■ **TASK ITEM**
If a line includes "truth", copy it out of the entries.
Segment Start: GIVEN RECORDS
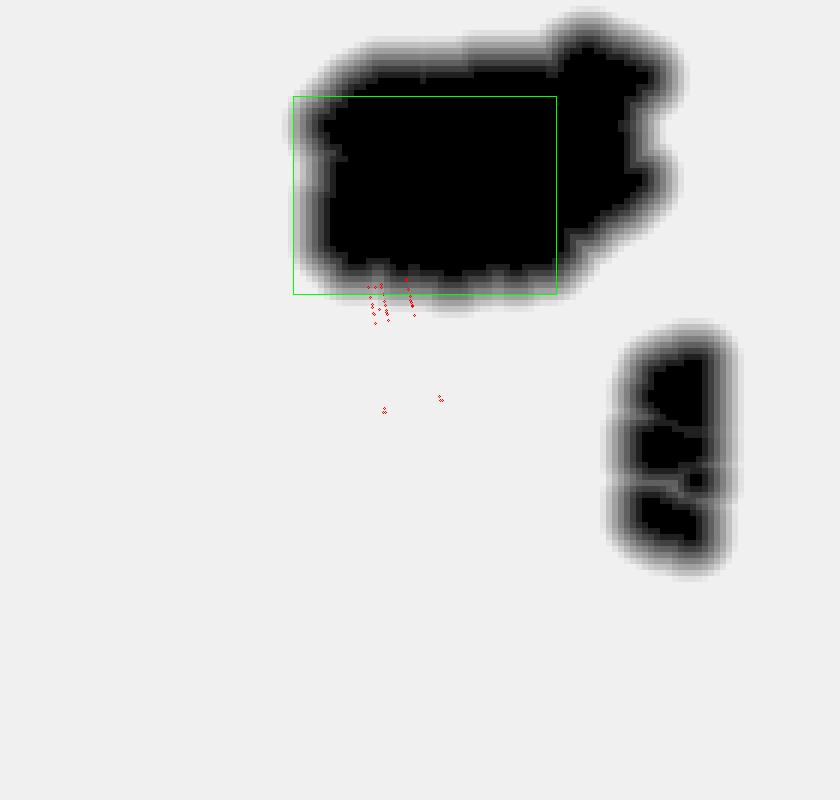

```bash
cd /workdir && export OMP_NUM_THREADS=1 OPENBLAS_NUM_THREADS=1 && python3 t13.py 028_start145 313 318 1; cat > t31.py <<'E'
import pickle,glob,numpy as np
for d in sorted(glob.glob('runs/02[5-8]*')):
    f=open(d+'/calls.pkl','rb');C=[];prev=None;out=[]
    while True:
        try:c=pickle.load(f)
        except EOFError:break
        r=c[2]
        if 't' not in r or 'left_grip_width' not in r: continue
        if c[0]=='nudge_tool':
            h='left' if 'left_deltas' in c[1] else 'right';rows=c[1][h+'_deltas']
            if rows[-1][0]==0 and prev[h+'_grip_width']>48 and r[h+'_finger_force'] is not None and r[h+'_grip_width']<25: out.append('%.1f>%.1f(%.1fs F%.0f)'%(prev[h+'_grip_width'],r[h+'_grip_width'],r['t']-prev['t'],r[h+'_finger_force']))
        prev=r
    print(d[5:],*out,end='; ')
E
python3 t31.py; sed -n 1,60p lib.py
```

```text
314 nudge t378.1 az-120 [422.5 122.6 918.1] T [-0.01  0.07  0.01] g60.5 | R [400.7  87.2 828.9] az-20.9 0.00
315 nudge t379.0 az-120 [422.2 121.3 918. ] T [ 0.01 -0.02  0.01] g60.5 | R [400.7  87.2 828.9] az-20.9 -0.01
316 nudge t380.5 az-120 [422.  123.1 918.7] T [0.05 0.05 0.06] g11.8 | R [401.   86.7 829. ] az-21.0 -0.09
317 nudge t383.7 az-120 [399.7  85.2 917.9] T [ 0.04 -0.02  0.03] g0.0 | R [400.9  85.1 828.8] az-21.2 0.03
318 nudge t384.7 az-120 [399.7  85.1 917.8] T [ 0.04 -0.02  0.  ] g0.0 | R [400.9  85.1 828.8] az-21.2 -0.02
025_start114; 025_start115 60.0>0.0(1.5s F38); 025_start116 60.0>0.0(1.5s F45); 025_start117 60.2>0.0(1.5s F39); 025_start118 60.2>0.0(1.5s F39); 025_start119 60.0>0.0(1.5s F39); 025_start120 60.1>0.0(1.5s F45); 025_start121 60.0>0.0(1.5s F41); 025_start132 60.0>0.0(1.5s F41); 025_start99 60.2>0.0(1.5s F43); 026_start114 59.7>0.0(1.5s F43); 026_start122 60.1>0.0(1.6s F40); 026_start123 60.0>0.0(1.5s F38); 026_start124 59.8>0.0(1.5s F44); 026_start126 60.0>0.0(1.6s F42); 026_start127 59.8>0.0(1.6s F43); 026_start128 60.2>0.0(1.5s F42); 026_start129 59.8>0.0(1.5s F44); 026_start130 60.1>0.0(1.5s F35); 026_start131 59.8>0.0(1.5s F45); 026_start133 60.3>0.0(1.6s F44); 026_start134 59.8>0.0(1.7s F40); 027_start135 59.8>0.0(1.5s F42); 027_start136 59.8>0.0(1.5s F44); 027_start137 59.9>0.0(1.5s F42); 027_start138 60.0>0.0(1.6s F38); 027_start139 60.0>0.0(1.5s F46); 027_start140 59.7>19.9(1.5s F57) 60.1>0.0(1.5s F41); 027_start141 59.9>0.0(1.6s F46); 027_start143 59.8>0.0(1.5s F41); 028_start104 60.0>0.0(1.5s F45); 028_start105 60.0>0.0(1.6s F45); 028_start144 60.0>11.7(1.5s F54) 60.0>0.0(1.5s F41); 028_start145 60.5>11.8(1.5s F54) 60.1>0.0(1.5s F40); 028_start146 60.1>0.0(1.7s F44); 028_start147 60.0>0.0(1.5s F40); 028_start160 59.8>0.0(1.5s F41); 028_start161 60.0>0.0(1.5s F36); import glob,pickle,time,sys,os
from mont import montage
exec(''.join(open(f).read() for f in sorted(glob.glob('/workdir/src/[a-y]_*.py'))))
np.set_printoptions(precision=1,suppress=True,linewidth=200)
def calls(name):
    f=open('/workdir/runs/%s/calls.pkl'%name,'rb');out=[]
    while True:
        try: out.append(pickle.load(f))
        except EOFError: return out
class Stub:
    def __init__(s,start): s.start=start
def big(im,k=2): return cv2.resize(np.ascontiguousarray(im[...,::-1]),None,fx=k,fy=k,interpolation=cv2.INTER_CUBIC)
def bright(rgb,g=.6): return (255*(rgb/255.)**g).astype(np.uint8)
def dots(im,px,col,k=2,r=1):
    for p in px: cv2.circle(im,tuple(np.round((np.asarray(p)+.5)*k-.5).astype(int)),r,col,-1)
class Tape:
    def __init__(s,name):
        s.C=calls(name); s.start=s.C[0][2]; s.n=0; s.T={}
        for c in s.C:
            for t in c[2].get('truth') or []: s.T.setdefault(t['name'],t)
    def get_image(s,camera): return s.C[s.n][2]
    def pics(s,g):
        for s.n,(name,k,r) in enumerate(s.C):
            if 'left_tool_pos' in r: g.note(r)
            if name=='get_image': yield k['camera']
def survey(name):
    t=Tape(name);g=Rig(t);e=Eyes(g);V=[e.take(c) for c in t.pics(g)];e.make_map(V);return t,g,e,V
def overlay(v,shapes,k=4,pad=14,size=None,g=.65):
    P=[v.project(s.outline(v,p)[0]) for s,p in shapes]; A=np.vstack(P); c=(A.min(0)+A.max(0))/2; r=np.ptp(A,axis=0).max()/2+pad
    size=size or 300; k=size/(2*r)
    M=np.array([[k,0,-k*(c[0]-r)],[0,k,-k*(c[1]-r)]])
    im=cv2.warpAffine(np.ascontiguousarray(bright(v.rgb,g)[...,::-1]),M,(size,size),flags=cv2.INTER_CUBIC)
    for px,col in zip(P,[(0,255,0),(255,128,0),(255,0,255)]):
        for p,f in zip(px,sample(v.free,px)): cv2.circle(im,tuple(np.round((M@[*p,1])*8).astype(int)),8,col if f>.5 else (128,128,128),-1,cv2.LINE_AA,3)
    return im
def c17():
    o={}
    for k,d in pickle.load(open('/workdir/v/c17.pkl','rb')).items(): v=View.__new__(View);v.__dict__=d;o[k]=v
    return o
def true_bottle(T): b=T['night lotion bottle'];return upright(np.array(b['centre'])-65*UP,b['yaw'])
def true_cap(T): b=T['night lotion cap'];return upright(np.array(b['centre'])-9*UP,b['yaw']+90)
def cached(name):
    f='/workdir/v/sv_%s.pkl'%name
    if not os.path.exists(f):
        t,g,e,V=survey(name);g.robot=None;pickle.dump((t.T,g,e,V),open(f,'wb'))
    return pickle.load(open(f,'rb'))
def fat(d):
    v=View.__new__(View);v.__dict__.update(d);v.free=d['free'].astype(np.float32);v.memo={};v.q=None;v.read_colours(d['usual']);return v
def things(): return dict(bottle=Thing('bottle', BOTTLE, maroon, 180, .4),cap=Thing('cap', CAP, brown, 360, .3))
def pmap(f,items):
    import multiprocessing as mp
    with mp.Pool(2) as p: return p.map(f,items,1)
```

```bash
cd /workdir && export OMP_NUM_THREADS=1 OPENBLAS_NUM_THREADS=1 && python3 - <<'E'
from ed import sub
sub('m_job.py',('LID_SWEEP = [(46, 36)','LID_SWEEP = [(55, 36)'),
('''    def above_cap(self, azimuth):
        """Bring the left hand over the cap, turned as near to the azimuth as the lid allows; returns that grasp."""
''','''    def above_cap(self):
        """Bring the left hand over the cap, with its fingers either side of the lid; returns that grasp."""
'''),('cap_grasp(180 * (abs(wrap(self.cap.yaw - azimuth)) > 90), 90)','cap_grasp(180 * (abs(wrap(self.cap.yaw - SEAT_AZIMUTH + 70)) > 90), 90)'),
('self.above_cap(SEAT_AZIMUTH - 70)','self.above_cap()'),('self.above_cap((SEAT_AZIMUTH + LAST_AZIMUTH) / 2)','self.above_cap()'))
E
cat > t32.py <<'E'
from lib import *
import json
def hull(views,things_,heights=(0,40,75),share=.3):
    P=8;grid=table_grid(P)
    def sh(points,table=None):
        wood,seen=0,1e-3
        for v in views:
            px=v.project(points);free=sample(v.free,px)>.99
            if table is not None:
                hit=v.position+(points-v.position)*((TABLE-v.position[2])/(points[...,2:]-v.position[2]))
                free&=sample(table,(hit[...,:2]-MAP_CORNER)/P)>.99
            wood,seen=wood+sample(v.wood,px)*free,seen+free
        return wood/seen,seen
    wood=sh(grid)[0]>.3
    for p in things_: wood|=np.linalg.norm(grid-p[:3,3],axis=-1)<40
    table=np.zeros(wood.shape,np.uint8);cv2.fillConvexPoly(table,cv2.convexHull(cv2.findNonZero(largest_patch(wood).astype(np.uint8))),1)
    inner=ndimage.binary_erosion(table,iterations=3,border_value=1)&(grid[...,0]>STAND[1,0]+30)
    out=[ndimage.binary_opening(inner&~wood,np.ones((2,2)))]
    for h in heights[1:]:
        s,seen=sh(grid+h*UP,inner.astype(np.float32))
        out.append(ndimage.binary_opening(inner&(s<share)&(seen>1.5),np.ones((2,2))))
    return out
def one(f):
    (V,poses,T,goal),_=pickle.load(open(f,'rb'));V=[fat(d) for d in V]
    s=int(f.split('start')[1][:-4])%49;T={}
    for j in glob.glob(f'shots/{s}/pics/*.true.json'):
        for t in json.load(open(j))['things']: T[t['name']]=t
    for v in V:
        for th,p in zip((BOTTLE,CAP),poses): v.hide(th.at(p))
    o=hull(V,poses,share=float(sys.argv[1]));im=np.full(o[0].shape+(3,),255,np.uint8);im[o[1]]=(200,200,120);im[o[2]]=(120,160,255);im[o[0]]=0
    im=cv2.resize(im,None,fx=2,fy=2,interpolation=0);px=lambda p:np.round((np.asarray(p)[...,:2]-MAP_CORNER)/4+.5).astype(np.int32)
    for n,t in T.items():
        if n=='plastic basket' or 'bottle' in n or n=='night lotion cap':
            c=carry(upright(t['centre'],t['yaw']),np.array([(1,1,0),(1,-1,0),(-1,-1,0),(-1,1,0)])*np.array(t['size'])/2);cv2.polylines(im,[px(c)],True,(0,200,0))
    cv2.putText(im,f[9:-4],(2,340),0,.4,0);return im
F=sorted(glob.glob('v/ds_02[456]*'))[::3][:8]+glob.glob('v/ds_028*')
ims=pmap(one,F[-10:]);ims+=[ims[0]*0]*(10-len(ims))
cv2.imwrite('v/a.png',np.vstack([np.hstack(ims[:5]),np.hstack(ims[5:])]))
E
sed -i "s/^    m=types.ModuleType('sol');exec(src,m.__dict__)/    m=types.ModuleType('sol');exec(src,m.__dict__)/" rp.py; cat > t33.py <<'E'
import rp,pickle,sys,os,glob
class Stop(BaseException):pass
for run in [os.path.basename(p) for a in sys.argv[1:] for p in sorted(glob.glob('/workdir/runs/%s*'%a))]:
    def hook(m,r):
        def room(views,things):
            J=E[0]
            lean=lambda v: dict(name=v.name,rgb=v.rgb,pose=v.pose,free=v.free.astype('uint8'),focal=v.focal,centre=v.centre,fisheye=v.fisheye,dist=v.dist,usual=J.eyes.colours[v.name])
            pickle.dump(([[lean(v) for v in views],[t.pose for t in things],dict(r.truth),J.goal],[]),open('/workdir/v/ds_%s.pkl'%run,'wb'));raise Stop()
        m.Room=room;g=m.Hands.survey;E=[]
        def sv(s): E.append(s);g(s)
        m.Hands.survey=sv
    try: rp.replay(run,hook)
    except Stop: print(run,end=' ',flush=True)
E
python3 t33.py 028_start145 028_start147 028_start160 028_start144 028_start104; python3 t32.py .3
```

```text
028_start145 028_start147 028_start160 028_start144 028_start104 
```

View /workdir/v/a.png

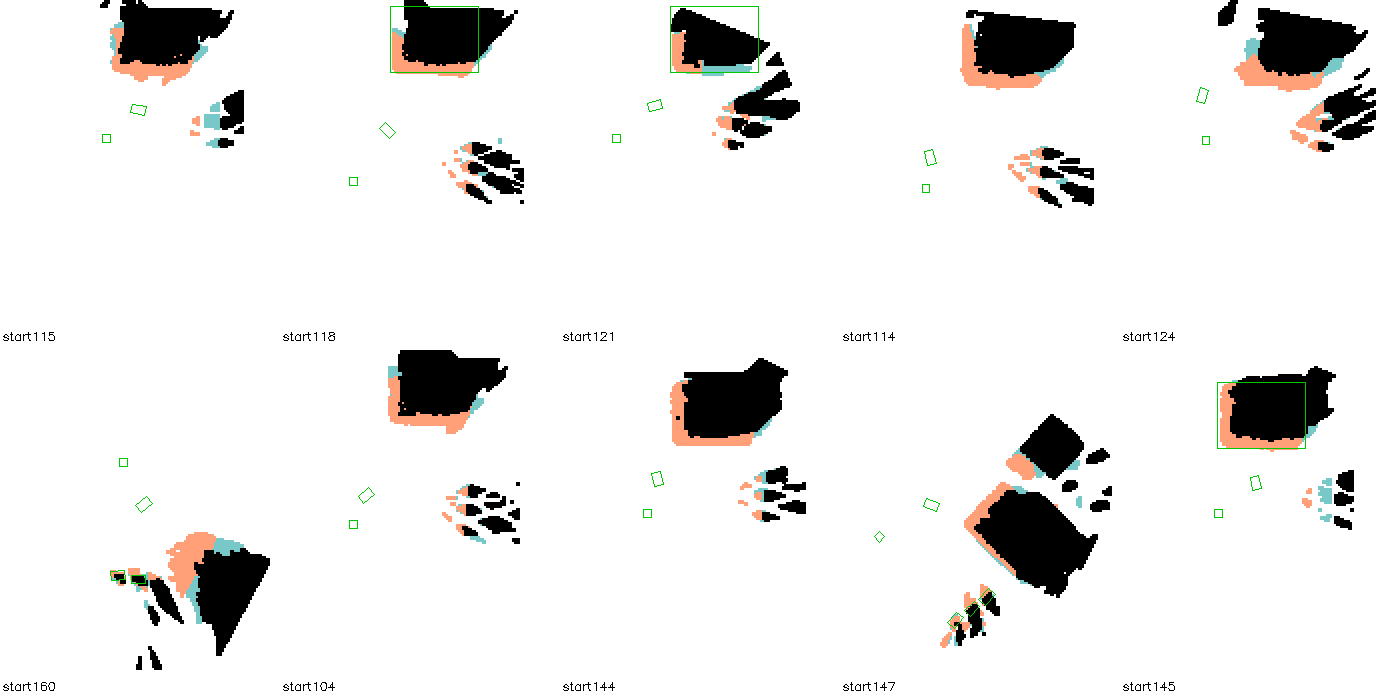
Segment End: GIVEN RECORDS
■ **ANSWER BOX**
            for t in c[2].get('truth') or []: s.T.setdefault(t['name'],t)
            pickle.dump(([[lean(v) for v in views],[t.pose for t in things],dict(r.truth),J.goal],[]),open('/workdir/v/ds_%s.pkl'%run,'wb'));raise Stop()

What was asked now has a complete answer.